Menurut Rissalwan, perhatian Satpol PP terhadap PMKS memang mengendor karena fokus pada mengawasi penegakan protokol kesehatan selama pandemi. Kendati demikian, ia meyakini tak ada PMKS yang berani melintas di wilayah protokol lantaran takut terhadap satpam setempat.
"Jadi ada dua penghalang bagi PMKS di protokol. Selain Satpol PP, mereka pasti diusir sama satpam. Mungkin dia ada di belakang (perkantoran), ya. Tapi, kasus Bu Risma kan dia ada di depan. Masa dia ada di depan. Itu enggak mungkin," kata dia.
Terlepas dari polemik blusukan Risma, Rissalwan menilai selama ini penanganan PMKS di DKI masih setengah hati. Secara khusus, ia mengkritik kegiatan rutin mengangkut PMKS di jalanan ke panti sosial tanpa disertai pembinaan yang komprehensif.

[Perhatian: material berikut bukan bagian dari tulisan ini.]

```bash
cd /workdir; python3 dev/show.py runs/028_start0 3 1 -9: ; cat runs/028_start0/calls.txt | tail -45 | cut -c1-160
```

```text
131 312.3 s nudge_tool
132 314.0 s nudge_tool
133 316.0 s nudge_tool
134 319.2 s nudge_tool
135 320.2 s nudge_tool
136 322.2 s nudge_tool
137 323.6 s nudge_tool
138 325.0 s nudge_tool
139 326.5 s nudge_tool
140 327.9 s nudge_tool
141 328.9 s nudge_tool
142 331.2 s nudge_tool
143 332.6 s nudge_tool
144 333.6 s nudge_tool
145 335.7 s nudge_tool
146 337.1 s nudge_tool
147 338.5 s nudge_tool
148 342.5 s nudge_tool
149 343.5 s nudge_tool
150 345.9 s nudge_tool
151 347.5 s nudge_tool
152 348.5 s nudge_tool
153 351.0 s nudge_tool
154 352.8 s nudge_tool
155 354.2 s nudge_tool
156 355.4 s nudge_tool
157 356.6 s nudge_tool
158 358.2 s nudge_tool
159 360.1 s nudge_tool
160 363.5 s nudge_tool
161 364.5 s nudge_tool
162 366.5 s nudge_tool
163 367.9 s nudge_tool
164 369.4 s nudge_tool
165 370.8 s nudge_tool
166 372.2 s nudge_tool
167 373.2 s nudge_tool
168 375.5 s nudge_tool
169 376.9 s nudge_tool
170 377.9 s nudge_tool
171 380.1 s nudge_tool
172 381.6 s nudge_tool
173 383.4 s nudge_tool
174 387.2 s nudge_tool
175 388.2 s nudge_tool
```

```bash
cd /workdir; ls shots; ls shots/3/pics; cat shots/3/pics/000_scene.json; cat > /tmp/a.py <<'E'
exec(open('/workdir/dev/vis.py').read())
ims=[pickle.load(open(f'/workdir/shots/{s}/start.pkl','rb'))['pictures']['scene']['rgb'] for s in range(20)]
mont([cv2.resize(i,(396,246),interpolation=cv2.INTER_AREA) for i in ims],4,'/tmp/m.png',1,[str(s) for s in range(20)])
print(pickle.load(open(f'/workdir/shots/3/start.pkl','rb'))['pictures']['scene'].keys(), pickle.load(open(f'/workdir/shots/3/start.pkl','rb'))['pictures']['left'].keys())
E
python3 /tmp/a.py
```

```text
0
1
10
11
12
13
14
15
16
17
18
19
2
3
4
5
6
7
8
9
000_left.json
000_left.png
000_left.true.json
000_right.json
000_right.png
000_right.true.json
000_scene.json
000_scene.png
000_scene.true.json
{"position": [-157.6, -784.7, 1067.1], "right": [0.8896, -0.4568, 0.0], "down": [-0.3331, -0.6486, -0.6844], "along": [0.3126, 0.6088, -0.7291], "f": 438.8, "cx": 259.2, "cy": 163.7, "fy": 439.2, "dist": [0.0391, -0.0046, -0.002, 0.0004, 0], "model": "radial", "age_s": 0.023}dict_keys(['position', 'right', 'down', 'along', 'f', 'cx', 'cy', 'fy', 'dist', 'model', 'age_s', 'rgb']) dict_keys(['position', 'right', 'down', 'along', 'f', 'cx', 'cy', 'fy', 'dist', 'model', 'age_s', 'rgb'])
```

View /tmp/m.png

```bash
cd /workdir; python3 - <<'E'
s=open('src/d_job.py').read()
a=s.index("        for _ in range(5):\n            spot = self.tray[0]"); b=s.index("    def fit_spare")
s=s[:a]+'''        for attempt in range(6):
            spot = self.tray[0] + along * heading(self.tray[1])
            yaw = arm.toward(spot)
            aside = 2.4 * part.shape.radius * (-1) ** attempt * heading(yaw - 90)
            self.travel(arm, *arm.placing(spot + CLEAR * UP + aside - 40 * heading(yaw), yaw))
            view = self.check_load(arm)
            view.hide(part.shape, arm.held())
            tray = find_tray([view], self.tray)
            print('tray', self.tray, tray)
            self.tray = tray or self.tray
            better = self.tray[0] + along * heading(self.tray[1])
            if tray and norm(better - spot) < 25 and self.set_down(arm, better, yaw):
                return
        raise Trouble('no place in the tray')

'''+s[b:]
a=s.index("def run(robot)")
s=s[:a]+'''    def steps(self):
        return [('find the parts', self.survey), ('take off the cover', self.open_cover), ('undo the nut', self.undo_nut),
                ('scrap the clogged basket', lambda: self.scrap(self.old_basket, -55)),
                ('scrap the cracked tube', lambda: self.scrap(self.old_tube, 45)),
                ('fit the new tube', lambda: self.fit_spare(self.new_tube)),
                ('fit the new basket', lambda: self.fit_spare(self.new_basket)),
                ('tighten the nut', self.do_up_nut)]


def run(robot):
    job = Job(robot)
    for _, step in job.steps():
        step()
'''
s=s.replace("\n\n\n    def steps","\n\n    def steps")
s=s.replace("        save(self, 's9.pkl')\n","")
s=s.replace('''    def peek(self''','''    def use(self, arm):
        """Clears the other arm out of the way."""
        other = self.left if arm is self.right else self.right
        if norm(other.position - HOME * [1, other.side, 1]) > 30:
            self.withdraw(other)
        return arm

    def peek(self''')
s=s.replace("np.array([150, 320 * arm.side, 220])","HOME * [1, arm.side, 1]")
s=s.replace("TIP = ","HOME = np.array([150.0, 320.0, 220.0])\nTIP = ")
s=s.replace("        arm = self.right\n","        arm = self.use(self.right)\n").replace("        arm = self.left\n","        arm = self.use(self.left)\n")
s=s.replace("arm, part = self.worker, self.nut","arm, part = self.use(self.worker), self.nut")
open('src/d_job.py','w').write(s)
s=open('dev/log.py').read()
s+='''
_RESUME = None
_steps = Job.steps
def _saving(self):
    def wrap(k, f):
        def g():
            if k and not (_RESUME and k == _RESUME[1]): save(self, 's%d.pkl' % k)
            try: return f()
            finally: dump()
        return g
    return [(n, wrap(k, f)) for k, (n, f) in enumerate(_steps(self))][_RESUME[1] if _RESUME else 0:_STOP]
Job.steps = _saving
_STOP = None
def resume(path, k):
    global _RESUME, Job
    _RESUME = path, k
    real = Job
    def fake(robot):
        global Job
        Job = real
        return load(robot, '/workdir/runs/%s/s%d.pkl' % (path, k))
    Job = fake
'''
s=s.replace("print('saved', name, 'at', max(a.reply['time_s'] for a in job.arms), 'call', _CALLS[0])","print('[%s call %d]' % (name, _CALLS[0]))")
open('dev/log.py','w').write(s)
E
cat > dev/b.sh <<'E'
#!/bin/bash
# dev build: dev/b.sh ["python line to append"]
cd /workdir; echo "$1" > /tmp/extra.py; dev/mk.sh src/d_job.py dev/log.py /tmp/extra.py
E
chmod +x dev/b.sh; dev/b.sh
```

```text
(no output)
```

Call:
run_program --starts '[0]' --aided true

"Kesulitan mereka kan (kalau dibawa ke panti sosial) berarti memindahkan pola hidup. Jadi, bukan hanya memindahkan mereka dari satu ke tempat lain, tapi cara mereka memandang kehidupan. Ini yang sulit," jelas dia.
Rissalwan menjelaskan, penanganan persoalan PMKS harus menyeluruh dan diawali proses analisis yang panjang. Salah satu yang harus digali petugas ialah penyebab seseorang memilih hidup di jalan. Hasil analisis itulah yang jadi dasar untuk menangani persoalan PMKS.
"Jangan dipikir PMKS ini enggak bisa berpikir. Mereka adalah manusia. Jadi, cara berpikirnya itu yang utama. Bukan di mana mereka tinggalnya. Mereka akan berubah kalau cara pikir mereka kita perbaiki dulu. Jadi, program rehabilitasinya harus betul-betul melihat akar masalahnya," kata dia.
Lebih jauh, Rissalwan juga pesimistis rumah susun bagi tunawisma bakal jadi solusi persoalan. Berkaca dari penanganan pekerja seks komersial (PSK) di Panti Sosial Karya Wanita (PSKW) Pasar Rebo, Jakarta Timur milik Dinsos DKI, Rissalwan mendapati banyak PSK kerap dilepaskan petugas karena tidak betah di dalam panti.
"Coba bayangkan! WTS (wanita tuna susila) itu enggak perlu punya modal. Mungkin cuma bedak dan minyak wangi. Hasilnya bisa dapat Rp200 ribu semalam. Kalau mereka diajarkan menjahit, hasilnya dalam satu minggu mungkin hanya Rp50 ribu. Nah, kalau mereka tidak diajarkan rasa malu dan dosa, itu enggak kena (dibina)," kata dia.